"Видел я все дела, какие делаются под солнцем, и вот все — суета и томление духа… Сказал я в сердце моем: дай испытаю я тебя весельем и насладись богатством; но и это суета!.. Я предпринял большие дела: построил себе домы, посадил виноградники; устроил себе сады и рощи и насадил в них всякие плодовитые дерева; собрал себе серебра и золота; завел у себя певцов и певиц и услаждения сынов человеческих — разные музыкальные орудия… Чего бы глаза мои ни пожелали, я не отказывал им, не возбранял сердцу моему никакого веселья…И оглянулся я на все дела мои, которые сделали руки мои… и вот все — суета и томление духа, и нет от них пользы под солнцем! И обратился я, чтобы взглянуть на мудрость и безумие и глупость… и сказал я в сердце моем: и меня постигнет та же участь, как и глупого: к чему же я сделался очень мудрым? И сказал я в сердце моем, что и это суета" (Эккл 1.14, 2.1, 4,10–15).

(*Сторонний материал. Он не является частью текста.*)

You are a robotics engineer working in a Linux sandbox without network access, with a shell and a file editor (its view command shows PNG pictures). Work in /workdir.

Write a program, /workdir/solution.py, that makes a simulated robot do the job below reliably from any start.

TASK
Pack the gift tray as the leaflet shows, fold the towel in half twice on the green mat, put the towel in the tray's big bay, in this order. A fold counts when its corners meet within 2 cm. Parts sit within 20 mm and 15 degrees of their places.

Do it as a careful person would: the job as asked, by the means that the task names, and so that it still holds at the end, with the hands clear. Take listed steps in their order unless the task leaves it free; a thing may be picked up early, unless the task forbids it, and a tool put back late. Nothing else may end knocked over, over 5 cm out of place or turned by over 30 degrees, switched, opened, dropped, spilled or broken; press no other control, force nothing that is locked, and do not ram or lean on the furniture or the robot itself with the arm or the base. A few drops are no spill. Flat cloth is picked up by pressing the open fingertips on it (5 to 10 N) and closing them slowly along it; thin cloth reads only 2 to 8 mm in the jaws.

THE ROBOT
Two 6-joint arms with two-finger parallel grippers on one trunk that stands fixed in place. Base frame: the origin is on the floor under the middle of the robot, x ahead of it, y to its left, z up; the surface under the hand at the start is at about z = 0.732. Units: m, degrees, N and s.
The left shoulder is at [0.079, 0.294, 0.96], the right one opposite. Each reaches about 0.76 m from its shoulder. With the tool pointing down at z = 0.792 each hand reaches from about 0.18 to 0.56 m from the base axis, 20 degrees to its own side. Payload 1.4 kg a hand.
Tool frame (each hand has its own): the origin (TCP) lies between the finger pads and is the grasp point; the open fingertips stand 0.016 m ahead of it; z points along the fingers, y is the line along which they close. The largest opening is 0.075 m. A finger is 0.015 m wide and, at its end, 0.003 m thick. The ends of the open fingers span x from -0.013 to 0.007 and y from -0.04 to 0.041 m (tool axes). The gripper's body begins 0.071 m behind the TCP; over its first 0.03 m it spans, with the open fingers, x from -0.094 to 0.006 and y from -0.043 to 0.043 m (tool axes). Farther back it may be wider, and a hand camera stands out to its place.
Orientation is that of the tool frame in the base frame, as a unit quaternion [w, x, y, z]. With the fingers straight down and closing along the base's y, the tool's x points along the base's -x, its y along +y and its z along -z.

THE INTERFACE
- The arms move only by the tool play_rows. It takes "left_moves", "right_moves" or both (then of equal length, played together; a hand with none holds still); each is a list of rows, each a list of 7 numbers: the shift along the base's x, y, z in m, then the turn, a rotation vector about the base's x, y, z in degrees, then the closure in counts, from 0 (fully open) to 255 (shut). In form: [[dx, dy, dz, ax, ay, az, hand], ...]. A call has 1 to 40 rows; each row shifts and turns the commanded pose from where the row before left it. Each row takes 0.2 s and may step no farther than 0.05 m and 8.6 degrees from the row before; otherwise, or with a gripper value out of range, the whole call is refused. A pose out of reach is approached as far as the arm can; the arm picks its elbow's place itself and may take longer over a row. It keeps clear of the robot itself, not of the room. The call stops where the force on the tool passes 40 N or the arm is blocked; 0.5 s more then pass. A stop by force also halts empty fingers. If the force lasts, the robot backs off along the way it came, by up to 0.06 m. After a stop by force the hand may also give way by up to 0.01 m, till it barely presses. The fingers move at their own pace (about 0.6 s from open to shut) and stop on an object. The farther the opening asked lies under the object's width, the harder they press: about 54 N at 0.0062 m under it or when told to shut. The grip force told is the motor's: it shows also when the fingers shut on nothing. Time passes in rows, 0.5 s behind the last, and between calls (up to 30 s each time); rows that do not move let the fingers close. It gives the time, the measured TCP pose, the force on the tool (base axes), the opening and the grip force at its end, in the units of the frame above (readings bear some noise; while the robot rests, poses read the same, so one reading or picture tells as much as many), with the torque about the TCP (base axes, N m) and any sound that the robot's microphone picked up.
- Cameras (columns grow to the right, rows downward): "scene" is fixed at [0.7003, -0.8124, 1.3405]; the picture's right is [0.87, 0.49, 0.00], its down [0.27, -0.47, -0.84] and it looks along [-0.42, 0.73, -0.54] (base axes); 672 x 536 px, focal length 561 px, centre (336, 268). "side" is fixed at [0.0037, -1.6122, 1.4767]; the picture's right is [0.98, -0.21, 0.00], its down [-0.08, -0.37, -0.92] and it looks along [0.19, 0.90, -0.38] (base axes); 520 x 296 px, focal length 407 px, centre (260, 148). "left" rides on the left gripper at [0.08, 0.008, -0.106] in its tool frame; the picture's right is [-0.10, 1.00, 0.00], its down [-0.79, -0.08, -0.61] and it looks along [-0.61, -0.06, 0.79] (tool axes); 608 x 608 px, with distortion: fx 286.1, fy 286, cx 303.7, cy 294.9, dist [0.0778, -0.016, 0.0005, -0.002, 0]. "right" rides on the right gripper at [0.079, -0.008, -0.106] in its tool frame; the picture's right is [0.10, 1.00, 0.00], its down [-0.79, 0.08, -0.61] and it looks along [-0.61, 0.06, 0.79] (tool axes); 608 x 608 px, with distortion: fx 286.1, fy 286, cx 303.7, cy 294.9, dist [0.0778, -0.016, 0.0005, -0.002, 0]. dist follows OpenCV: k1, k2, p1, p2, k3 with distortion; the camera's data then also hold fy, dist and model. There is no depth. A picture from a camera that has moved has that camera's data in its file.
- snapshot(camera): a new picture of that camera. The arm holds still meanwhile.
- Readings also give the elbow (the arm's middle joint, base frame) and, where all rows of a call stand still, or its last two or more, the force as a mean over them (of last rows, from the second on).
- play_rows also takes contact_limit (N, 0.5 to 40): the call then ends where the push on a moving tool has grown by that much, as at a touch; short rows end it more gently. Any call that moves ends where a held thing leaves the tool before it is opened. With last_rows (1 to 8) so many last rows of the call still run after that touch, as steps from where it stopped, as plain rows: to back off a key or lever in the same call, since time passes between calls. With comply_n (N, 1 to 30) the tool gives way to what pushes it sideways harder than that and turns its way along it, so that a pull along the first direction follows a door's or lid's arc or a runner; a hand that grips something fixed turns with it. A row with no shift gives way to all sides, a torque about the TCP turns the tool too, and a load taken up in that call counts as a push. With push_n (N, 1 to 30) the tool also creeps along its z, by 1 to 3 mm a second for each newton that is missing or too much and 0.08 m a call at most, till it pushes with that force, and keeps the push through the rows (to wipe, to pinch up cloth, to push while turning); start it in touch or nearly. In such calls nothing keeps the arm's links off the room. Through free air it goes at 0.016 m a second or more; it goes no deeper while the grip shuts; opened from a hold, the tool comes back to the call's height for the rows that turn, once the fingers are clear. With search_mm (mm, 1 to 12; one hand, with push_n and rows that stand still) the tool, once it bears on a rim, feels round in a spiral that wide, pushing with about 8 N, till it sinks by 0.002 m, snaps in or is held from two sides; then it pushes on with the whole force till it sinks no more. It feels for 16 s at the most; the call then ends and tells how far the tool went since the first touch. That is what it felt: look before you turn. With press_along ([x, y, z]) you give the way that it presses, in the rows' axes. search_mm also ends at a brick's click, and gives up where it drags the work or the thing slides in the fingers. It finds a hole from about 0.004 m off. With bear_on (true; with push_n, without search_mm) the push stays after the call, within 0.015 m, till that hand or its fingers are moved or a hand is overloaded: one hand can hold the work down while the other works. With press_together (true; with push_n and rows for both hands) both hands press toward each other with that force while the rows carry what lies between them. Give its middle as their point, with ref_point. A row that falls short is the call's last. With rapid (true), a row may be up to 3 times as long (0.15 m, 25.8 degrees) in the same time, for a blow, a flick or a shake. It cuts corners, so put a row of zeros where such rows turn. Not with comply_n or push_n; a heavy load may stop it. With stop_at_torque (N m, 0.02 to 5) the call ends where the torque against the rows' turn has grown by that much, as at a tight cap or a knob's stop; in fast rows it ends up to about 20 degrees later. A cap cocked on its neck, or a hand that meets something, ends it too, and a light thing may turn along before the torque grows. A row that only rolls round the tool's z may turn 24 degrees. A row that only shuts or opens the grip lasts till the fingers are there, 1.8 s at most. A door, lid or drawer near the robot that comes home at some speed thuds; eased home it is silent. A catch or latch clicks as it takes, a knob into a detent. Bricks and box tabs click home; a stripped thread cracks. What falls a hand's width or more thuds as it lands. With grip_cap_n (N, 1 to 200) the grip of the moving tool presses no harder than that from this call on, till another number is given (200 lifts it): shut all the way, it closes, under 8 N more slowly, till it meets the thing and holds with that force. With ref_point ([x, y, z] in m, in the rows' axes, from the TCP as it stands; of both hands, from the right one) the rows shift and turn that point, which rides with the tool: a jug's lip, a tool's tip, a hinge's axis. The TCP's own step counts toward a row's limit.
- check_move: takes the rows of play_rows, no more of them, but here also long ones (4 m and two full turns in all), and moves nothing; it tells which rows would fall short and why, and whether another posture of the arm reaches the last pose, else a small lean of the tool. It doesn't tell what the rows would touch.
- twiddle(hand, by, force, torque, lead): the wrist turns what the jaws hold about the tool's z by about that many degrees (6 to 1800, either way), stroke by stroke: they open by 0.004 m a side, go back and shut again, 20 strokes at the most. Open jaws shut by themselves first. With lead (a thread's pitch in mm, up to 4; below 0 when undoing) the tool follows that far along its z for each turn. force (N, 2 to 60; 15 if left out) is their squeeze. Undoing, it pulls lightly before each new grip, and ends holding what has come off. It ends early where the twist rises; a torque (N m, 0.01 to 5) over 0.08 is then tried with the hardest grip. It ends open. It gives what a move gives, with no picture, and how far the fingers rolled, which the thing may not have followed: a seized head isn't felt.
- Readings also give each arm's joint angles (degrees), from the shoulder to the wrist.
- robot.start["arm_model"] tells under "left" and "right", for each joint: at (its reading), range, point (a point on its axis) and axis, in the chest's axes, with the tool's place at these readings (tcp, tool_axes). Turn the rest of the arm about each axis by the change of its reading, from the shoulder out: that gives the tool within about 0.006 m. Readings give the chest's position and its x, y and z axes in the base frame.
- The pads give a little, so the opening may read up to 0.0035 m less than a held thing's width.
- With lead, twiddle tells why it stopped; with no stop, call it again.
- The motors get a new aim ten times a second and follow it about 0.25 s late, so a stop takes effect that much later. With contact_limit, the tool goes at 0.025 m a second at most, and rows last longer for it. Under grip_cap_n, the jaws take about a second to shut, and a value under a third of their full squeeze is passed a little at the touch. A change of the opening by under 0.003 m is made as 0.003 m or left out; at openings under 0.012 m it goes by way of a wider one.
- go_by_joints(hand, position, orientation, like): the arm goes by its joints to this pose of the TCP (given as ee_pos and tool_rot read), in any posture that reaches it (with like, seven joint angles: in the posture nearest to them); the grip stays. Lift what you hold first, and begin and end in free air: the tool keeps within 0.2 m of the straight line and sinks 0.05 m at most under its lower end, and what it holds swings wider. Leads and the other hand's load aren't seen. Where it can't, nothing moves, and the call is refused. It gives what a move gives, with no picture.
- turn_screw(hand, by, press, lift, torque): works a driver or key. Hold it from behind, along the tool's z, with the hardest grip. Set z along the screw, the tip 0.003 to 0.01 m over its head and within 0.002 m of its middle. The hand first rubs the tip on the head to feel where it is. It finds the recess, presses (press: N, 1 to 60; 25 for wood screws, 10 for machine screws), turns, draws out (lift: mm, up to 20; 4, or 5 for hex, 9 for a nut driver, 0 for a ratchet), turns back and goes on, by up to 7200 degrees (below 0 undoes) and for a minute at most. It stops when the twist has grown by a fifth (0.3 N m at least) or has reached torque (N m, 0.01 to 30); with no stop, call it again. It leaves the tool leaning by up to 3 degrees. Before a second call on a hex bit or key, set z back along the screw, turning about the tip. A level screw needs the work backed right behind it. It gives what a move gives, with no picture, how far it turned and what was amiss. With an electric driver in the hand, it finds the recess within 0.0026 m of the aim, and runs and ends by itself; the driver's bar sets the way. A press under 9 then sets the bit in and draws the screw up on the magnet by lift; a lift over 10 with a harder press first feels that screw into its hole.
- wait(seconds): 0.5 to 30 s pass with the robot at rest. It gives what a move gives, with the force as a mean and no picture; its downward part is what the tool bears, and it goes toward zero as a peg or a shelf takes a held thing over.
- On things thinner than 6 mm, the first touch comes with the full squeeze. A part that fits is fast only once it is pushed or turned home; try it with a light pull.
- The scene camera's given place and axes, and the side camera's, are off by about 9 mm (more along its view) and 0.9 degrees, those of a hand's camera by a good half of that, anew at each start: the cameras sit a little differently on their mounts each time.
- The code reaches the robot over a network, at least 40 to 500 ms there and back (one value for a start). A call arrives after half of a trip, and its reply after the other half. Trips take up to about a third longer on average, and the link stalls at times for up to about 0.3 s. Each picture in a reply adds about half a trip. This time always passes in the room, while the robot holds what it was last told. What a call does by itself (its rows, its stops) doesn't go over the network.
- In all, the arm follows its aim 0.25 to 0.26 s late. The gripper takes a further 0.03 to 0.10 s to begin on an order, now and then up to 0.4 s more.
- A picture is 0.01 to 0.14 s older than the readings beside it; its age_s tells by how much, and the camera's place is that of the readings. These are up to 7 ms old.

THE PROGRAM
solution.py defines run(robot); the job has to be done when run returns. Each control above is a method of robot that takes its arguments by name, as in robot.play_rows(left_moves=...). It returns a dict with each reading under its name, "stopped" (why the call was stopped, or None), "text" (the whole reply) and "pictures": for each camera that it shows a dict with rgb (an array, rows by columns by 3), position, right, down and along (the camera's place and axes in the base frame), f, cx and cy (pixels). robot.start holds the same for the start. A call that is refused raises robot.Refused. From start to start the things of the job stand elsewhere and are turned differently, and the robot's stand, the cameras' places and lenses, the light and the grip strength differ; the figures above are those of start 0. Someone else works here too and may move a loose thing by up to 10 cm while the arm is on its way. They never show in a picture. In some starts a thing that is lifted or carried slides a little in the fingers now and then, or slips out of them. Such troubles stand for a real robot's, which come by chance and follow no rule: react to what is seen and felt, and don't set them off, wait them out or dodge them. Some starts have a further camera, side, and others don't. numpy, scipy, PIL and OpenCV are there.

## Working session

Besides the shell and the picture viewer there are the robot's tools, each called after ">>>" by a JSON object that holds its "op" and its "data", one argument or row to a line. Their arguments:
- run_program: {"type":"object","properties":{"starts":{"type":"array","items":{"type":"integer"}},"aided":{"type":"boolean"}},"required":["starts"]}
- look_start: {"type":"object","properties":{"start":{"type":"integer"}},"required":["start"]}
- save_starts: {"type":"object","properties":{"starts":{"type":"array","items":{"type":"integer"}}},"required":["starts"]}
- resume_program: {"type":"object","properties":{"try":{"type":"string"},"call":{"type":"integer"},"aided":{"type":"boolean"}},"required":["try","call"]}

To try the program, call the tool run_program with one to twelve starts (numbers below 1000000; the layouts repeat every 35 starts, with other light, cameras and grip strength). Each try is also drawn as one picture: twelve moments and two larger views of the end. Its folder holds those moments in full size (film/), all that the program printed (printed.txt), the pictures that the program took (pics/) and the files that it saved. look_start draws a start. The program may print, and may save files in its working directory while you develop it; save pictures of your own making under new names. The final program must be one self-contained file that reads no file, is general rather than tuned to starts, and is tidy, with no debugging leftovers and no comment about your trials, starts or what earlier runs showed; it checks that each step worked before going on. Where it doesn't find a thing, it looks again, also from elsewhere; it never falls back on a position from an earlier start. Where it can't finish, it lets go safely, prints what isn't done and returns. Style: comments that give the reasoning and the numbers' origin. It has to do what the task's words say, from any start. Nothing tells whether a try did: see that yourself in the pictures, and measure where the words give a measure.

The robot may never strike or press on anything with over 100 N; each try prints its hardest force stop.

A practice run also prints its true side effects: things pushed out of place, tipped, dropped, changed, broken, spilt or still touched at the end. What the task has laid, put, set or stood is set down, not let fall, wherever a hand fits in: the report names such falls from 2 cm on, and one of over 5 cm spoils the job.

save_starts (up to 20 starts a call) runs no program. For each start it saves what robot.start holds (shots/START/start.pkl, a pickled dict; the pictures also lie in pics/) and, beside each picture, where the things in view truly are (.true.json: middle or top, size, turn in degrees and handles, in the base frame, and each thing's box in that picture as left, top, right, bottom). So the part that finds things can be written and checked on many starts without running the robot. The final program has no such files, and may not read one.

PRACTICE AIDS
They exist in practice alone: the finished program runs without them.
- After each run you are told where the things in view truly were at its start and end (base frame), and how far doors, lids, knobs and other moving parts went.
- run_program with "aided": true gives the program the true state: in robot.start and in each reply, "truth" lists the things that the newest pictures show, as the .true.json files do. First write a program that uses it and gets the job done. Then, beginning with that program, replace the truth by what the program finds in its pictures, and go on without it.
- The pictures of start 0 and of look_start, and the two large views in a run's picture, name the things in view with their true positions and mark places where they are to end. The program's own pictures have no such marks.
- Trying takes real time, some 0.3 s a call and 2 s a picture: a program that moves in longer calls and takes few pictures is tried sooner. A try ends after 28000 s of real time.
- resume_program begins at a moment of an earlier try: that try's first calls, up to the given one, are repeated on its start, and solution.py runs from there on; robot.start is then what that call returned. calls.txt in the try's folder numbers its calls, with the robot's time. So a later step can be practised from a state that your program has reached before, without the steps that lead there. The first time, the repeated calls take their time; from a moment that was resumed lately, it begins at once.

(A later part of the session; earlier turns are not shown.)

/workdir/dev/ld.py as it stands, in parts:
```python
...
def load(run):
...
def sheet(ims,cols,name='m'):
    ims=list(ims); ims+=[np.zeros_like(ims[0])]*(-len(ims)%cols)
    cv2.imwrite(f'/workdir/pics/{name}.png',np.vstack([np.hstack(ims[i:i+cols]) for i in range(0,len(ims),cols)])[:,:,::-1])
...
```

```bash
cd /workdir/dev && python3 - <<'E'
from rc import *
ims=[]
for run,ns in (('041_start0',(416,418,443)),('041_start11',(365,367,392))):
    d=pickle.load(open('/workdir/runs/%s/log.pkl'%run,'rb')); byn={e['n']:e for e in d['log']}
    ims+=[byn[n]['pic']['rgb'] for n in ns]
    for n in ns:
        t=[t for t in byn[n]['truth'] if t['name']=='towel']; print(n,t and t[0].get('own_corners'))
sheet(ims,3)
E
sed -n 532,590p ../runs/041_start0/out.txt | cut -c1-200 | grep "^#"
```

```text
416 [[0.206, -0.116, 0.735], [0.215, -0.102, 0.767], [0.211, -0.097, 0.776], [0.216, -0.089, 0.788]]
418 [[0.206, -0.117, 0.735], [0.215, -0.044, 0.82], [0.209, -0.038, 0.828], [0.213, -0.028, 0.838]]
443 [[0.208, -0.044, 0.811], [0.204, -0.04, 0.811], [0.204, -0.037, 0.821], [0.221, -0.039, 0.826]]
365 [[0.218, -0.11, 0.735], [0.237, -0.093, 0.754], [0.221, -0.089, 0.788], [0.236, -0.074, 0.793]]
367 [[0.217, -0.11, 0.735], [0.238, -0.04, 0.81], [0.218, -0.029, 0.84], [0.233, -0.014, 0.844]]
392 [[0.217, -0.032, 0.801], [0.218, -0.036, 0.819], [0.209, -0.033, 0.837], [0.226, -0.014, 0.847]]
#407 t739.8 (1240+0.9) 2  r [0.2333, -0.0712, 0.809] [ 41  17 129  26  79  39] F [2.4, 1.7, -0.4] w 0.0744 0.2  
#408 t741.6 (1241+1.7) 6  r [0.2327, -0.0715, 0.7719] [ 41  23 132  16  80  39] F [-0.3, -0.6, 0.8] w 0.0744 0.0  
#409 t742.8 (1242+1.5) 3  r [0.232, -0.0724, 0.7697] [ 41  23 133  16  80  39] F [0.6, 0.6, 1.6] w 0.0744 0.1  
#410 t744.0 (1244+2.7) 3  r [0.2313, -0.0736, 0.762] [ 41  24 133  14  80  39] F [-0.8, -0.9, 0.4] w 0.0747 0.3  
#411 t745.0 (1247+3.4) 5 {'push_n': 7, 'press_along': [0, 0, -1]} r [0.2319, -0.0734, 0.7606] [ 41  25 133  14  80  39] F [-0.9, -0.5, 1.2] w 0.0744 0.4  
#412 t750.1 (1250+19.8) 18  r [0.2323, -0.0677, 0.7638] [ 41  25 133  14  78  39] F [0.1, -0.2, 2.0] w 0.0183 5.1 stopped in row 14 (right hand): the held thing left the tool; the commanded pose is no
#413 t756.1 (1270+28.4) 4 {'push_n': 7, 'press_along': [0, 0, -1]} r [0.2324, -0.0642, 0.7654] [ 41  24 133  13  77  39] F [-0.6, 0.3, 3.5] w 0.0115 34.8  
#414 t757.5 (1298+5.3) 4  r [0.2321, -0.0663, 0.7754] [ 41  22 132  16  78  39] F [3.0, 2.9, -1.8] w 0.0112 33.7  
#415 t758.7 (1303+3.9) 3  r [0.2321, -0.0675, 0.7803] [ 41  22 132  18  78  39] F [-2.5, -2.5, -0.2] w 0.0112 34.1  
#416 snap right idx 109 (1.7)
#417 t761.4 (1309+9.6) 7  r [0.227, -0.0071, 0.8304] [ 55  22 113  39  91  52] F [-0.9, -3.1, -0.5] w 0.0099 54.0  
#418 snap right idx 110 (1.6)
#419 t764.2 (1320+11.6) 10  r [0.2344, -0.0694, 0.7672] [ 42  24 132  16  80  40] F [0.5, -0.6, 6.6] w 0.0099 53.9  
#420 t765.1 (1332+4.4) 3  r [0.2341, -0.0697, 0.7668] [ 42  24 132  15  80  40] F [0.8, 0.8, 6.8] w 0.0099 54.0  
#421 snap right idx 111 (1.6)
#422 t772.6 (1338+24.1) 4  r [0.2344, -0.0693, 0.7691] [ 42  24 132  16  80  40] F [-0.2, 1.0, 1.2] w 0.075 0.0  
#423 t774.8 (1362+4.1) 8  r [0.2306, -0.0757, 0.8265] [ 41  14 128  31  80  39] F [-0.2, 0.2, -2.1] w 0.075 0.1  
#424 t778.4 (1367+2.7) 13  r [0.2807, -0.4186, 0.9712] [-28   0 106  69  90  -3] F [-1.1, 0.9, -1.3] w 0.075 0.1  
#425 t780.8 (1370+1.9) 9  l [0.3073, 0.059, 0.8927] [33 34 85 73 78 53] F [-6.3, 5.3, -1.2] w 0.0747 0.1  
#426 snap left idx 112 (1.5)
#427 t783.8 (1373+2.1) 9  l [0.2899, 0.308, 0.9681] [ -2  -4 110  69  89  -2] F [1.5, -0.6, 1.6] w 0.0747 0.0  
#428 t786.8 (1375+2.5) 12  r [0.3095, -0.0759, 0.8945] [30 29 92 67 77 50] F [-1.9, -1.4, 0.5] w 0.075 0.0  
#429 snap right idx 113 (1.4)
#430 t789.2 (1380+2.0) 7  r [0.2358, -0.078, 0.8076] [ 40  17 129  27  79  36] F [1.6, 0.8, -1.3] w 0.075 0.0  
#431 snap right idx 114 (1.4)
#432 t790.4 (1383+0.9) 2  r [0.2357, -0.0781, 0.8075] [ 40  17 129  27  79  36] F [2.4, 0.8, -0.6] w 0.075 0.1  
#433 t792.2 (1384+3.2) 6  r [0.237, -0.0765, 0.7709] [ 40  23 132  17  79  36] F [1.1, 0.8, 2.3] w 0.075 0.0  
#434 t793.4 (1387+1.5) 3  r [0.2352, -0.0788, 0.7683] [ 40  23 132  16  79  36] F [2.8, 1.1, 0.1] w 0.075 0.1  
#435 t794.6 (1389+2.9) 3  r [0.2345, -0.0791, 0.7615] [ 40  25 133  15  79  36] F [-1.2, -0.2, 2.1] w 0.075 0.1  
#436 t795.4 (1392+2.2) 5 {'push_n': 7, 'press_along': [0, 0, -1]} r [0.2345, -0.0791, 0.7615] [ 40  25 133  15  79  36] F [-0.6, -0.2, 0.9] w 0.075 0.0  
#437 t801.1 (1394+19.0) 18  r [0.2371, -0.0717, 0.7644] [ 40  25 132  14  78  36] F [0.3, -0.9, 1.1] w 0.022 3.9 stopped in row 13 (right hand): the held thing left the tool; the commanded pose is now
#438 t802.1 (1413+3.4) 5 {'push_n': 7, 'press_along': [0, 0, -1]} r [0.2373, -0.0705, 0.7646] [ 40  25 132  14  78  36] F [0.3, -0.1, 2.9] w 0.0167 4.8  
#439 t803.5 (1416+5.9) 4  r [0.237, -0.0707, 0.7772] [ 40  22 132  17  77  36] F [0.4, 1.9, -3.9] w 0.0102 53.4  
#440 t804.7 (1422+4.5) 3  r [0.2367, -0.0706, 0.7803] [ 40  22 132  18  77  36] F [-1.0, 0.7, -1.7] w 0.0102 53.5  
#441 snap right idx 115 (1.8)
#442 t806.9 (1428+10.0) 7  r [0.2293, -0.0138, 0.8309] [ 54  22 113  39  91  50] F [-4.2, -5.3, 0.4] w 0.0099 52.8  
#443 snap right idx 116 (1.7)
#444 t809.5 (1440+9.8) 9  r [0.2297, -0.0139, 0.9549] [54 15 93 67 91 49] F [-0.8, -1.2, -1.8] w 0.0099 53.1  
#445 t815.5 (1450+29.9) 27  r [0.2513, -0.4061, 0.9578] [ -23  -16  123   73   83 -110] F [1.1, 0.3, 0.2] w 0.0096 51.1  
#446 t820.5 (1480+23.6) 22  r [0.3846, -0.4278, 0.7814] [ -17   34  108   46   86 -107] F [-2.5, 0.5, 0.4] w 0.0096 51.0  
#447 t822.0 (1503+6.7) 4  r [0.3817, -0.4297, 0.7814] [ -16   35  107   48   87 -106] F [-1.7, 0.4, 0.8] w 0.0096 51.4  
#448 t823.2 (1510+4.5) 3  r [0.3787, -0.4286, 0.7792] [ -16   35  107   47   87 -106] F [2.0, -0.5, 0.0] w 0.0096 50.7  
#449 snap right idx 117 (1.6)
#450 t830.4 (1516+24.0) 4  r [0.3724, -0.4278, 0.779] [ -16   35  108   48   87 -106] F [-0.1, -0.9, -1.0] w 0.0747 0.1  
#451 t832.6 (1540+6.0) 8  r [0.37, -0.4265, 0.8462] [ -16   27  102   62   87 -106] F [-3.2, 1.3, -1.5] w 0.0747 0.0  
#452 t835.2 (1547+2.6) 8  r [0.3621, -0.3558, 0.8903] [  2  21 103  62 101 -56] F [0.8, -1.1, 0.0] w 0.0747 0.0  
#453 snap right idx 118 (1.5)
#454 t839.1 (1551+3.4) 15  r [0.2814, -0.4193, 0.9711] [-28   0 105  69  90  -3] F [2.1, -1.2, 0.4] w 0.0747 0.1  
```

Поистине — все суета! Но именно здесь, у Экклезиаста, находим мы точнейшее слово, точнейшее имя тому, что единственное среди всей суеты, среди нескончаемого потока желаний, иллюзий и устремлений остается в человеке вечно неизменным и неуничтожимым, жаждущим насыщения и ненасытимым —
Чего хочет воля? О чем томится дух? Мы можем долго вопрошать об этом вещь в себе — надменное молчание будет нам единственным ответом. Ибо слова, которые мы могли бы услышать и понять, неизбежно вернули бы нас в мир явлений, к пелене Майи, они бы в который раз подарили нам, в лучшем случае, иллюзию знания о вещи в себе — иллюзию, тешиться которой после Канта уже невозможно. И подавленные этим молчанием, мы снова обращаемся к единственному оставленному нам просвету, к собственной воле, чью боль и радость мы знаем так доподлинно, и, поверяя ими многообразие явлений, пытаемся спросить иначе: "что же среди явлений оказывается годным к утолению желаний воли?"
Казалось бы, спросив даже в такой смиренной форме, мы снова оказались бы перед лицом неисчислимого множества ответов. Пробуя их один за другим, мы уподобились бы тем крестьянам, которые, обсуждая методы борьбы с пожаром, говорят, что довольно-таки сподручно тушить водой или песком, или растаскивать горящие бревна и валять их по земле, или, если загорелась одежда, быстро завернуть человека в тулуп. Заявление же ученого, что главное — прекратить доступ кислорода, будет, с их точки зрения, лишено всякого практического смысла ("что еще за кислород такой?"). Однако нас здесь интересуют именно такого рода обобщения, и, коль скоро мы занимаемся наукой, то попробуем взглянуть на все дела, способные хоть на время успокаивать томление духа, — не обнаружится ли в них какого-нибудь общего свойства, какого-нибудь момента, столь же скрытого от поверхностного взгляда, но и столь же важного, как прекращение доступа кислорода во всех способах тушения огня.
Естествоиспытатель, задавшись подобной целью, немедленно приступил бы к эксперименту, зажег бы в лаборатории спиртовку и, подавая к огню один за другим газы, входящие в состав воздуха, быстро нашел бы тот, который обеспечивает горение. Мы же, не имея ни морального права, ни практической возможности экспериментировать над человеком, должны будем здесь и далее довольствоваться лишь теми "экспериментами", которые он сам проделывает на наших глазах с самим собой. И так как воля не станет отвечать нам, какой же фермент в великом множестве объектов ее вожделений является для нее самым манящим, то попробуем подглядеть за ней и выяснить: не встречается ли в жизни ситуаций, когда воля человека заставляет его тело и разум совершать самые энергичные действия, напряженно трудиться и устремляться в пустоту или на объект, ничтожность которого совершенно очевидна, но тем не менее достижение которого дает всякой душе неизъяснимую отраду и удовольствие?